Publié le 13.03.2018

 

Le mois de mars à Saint-Gervais Genève Le Théâtre verra deux artistes Suisses romandes se succéder sur scène pour présenter chacune un solo aux couleurs différentes. Holes & Hills de Julia Perazzini raconte des fragments de vies et permet ainsi d’aborder l’identité et le corps féminin. Quant à Tiphanie Bovay-Klameth, elle nous entraîne dans l’ébullition de l’organisation de la soirée de gym d’un village vaudois avec D’autres. Les spectacles sont à voir en parallèle du 20 au 24 mars sur une proposition de Sandrine Kuster.

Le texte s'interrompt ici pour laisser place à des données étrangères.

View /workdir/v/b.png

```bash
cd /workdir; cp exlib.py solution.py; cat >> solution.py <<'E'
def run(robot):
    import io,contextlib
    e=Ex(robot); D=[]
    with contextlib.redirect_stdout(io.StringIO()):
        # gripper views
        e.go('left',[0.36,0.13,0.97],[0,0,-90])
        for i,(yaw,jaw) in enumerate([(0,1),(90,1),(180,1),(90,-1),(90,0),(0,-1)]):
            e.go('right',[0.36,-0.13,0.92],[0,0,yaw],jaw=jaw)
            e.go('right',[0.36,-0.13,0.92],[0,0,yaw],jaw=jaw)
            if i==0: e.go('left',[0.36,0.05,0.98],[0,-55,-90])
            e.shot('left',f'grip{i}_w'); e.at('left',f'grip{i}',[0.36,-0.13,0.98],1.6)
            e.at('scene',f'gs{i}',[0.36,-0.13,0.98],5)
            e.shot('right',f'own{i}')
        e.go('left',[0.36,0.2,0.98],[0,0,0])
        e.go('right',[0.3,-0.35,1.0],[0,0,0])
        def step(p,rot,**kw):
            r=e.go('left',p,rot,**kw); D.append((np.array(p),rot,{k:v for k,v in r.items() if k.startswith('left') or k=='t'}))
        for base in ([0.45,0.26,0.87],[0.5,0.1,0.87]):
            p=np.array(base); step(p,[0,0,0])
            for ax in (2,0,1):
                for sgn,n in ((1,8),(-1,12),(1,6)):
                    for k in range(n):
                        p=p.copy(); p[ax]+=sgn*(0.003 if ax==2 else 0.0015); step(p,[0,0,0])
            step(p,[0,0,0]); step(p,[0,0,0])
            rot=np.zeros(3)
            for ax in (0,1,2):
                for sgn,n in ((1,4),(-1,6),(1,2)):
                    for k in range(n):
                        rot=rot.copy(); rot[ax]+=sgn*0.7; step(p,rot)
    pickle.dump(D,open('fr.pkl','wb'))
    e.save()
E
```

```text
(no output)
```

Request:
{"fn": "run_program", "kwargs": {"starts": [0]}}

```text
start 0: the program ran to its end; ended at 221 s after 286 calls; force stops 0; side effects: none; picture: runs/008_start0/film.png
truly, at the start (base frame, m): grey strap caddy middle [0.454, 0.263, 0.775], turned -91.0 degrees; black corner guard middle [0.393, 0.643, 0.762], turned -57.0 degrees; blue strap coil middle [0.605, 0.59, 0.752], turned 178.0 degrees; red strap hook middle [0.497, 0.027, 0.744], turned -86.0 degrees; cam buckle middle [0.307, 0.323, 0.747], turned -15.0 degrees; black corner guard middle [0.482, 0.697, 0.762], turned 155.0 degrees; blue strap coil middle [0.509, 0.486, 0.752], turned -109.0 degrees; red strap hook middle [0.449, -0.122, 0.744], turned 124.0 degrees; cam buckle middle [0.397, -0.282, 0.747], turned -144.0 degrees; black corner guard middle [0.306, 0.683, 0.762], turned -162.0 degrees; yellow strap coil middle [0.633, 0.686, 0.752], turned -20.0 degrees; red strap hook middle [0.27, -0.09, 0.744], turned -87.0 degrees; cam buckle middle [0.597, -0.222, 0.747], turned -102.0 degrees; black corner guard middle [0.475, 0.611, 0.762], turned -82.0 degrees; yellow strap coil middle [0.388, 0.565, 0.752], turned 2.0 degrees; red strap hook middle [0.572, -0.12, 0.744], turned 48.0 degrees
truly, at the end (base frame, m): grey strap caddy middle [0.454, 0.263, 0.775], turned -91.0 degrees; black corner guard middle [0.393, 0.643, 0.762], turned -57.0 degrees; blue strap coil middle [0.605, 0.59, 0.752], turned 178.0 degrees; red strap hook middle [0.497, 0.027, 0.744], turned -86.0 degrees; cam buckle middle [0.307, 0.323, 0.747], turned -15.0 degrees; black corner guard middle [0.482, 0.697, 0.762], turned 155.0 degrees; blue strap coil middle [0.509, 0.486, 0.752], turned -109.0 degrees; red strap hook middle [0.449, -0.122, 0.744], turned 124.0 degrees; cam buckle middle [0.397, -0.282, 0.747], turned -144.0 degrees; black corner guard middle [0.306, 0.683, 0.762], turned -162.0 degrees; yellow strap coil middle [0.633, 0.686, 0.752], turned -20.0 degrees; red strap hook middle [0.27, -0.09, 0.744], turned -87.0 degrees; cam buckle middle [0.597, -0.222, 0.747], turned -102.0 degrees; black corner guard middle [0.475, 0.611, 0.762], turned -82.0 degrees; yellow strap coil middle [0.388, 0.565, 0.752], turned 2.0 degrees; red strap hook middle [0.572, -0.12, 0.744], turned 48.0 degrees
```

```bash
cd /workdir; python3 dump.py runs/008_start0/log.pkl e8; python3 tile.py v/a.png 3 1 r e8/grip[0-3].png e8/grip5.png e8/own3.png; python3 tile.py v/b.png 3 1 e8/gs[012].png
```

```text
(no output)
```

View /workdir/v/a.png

Deux comédiennes romandes pour mettre en valeur la qualité de notre scène artistique, c’est l’idée de la future directrice de l’institution qui utilise la carte blanche offerte par Philippe Macasdar. Sandrine Kuster nous raconte cette programmation.

 

Cette carte blanche est-elle un avant-goût de la saison prochaine?

On pourrait le dire car Julia Perazzini et Tiphanie Bovay-Klameth incarnent le genre d’artiste que j’aime repérer et suivre, elles viennent toutes les deux de la Manufacture. Il y a beaucoup de talent en Suisse romande et je m’efforce de le mettre en avant. Les spectacles sont deux solos car j’aimais l’idée de présenter deux personnalités féminines fortes seules sur scène. Je suis très attentive à la création féminine car c’est, encore aujourd’hui, difficile pour les femmes de s’imposer et de trouver des partenaires dans le monde de la scène. Philippe Macasdar m’a invitée à faire cette incursion dans la programmation 2017–2018 avant même que je ne postule à la direction de Saint-Gervais. Nous avions déjà beaucoup collaboré ensemble et, comme la saison rassemble des gens avec qui Philippe a travaillé, il m’a proposé cette carte blanche.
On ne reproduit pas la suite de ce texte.